Ultra Magnus didn't have a lot to say as he escorted a cuffed Maximus down yet another hallway. Again. But that suited Max just fine; he didn't feel much like talking either. In fact, he never wanted to talk, but did anyone here accept that? No. He'd said he didn't want to talk about it, but first Ratchet and that nurse, and then that orange pipsqueak Rung had insisted. They'd just kept pushing and pushing, never taking 'No' for an answer. Now look at where that left all of them.

Still, it didn't stop oily guilt from warming the bottom of his fuel tank.

Magnus brought them to a halt in front of a hab suite door and fixed him with a bland glare. "Turn around."

Maximus didn't like having people at his back, not anymore, but with nothing better to do, he did as he was told.

"Against my better judgment," Magnus went on, "I'm going to remove your claw."

'Your claw' and not 'the claw,' as if the thing belonged on him. Hell, it may as well have; especially in the eyes of the crew – a ragtag collection of 'bots he really didn't want to have to deal with right now.

"I don't think I need to tell you," Magnus continued, "that if you make Rodimus regret this, I'll reduce you down to your primary pair of struts."

Maximus said nothing. Ultra Magnus was right, he hadn't needed to say it.

"Do I make myself clear?"

"Yeah," Maximus grit out.

Ultra Magnus reached down to undo the cuffs next and as they came open, the relief of regaining complete mobility took him by surprise.

"Stay out of trouble," Magnus said, more a warning than a farewell as he turned around and strode back the way he came – presumably to continue babysitting their rash captain.

Finding himself alone, Maximus turned to the hab suite and was startled when the door unlocked to his signature. Venturing inside, he realised it was the one he'd been assigned when he'd first joined the crew; something that felt like it had happened years ago. As Maximus looked around the empty room, he wasn't all that surprised to find he now had it to himself.

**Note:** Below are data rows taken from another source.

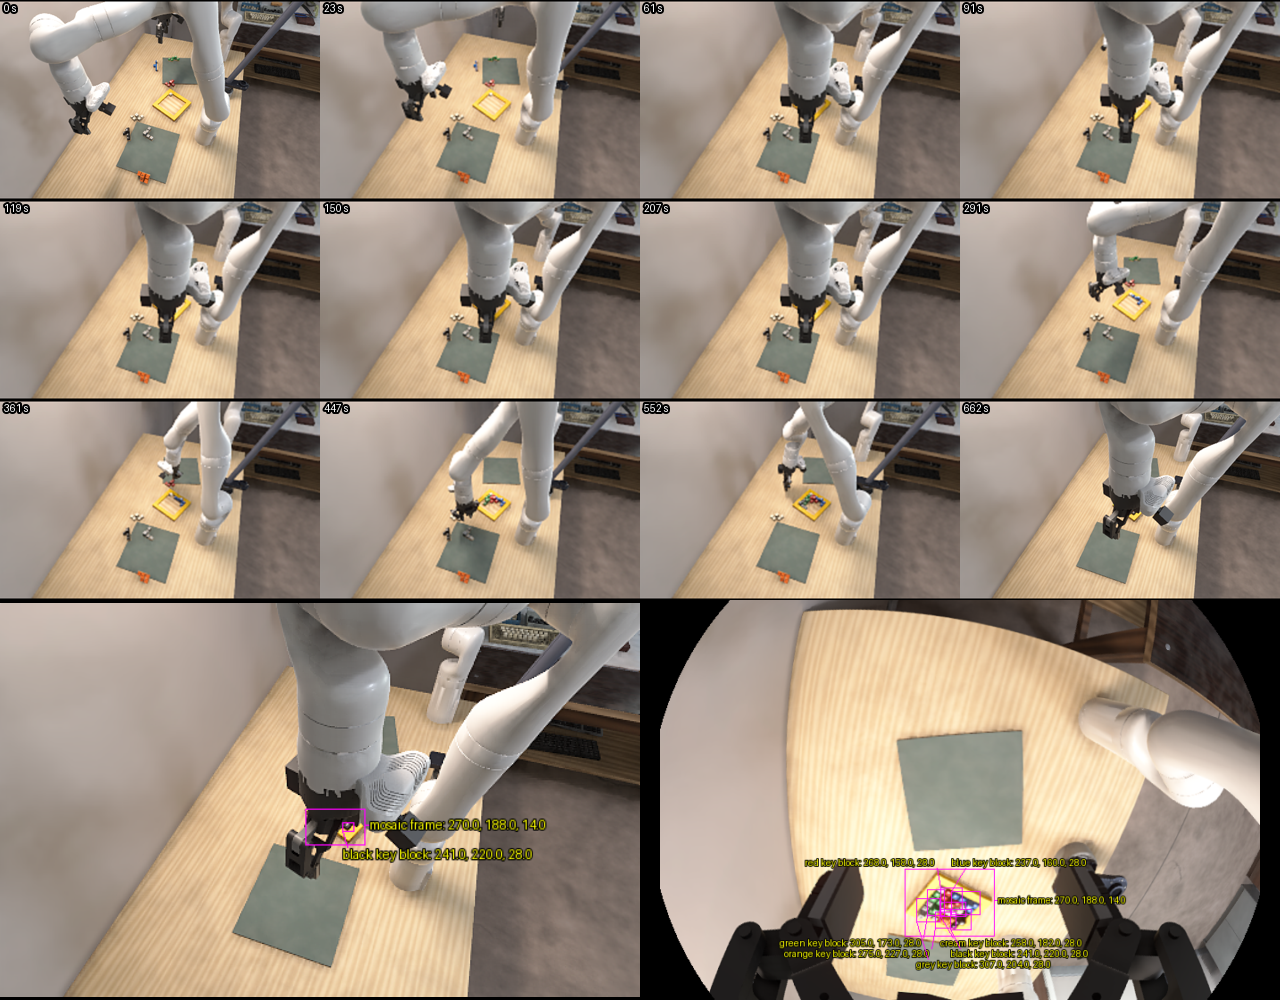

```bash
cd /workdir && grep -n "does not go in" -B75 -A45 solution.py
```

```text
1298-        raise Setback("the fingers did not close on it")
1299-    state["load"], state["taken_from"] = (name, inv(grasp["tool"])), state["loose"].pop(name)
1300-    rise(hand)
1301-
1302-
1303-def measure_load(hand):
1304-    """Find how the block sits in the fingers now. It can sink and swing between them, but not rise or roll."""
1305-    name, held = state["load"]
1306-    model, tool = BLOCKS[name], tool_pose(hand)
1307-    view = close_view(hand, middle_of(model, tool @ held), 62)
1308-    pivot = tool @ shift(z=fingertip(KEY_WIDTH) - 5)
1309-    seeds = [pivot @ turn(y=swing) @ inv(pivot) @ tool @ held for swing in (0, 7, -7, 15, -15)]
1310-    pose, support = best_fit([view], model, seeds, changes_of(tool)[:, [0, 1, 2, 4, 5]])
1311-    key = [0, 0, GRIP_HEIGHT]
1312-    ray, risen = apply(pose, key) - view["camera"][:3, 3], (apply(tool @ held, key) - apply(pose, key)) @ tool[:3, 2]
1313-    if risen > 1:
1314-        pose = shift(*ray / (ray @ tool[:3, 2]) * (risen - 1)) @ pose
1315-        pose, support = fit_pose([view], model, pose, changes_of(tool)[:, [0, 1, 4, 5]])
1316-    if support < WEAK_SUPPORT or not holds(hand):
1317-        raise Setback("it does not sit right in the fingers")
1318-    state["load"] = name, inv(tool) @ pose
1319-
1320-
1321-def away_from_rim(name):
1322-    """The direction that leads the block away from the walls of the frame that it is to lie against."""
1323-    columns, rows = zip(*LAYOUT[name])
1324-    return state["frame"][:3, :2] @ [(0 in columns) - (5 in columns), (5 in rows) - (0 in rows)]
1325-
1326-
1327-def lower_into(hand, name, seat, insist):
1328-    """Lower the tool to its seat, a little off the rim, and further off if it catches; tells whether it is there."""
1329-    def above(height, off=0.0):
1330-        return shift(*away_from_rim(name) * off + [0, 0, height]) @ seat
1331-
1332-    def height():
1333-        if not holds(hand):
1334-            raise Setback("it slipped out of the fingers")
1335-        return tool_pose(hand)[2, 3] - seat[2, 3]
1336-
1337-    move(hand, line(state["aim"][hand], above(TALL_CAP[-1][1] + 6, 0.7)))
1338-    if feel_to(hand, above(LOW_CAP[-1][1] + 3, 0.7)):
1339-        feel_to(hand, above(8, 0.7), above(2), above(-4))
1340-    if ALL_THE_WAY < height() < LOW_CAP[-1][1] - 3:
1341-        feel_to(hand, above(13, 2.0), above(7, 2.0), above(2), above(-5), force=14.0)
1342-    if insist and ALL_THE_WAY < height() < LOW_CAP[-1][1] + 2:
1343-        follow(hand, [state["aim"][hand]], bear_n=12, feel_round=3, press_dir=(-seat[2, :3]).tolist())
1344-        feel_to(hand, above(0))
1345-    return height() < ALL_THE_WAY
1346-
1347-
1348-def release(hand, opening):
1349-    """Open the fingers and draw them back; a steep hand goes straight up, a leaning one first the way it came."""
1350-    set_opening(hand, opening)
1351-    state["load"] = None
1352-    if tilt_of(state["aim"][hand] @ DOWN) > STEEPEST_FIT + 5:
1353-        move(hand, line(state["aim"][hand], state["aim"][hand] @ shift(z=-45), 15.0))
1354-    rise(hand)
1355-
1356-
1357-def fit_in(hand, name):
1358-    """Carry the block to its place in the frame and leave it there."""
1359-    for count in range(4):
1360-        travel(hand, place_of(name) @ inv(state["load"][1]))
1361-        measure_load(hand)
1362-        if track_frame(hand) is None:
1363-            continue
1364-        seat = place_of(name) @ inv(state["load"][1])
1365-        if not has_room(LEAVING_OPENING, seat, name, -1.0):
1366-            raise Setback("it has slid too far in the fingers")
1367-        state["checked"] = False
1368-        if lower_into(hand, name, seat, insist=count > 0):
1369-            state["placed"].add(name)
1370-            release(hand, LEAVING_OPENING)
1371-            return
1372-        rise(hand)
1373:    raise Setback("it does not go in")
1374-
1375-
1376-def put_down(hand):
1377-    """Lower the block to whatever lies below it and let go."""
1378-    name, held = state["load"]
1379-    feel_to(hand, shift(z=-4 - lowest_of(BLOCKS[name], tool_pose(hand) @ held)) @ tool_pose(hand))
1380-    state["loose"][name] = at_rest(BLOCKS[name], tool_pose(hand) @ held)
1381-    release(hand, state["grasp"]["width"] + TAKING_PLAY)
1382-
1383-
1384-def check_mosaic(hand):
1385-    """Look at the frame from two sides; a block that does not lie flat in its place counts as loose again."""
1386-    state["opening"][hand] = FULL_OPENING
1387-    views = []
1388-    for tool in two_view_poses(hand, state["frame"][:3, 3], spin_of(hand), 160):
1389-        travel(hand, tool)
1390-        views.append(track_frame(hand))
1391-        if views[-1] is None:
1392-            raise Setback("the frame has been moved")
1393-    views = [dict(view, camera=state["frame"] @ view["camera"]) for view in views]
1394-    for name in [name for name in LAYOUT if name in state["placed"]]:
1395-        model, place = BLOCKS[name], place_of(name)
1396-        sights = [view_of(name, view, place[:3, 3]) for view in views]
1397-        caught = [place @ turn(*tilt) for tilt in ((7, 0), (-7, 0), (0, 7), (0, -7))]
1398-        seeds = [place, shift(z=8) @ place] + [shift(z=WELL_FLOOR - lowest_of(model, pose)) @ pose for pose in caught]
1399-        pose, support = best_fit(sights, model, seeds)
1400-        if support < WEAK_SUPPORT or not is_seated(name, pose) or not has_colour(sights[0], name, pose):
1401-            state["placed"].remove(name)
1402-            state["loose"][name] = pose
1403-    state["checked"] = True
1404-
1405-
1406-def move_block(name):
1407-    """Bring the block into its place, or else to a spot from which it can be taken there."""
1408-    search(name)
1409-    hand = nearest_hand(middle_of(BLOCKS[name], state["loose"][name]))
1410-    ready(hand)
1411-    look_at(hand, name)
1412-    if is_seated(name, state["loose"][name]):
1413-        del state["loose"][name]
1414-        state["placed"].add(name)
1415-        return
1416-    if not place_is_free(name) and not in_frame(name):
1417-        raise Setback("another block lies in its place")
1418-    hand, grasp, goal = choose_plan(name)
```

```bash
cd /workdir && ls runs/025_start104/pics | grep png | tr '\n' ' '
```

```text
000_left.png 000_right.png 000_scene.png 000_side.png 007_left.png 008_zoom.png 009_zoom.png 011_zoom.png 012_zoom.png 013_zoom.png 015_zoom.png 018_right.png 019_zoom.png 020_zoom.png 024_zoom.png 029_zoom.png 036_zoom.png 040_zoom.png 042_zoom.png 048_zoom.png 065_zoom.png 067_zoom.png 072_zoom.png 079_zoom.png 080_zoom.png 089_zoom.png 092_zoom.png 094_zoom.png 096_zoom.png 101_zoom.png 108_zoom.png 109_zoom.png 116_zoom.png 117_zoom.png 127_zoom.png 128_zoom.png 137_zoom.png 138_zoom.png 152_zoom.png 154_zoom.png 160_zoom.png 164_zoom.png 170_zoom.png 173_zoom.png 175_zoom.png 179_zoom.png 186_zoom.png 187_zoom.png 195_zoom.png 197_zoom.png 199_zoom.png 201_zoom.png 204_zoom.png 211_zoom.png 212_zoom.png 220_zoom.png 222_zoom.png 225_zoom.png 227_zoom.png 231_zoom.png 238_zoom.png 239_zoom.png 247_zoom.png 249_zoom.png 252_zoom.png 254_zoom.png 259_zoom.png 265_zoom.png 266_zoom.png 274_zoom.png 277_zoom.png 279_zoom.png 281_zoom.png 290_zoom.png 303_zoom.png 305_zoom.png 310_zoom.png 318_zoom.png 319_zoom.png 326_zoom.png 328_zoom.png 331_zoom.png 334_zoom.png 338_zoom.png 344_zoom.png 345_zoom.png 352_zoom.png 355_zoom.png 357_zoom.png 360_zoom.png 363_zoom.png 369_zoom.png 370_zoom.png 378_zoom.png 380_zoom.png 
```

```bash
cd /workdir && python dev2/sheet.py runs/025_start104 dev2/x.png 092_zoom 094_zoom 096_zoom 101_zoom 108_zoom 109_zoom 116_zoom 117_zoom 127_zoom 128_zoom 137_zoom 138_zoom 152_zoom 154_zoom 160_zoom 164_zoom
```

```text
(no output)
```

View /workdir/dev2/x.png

Hot Rod had made a mistake. If their places had been switched, he'd have left both the inhibitor claw and the cuffs on. He'd have left himself in the prison too – and he'd have done worse before that.

Dropping heavily onto a slab, Maximus was somewhat relieved to discover it was larger than those down in the brig. Well, that was one good point at least; especially since the two of them were going to get awfully familiar with one another seeing as he had no intention of leaving this room any time soon.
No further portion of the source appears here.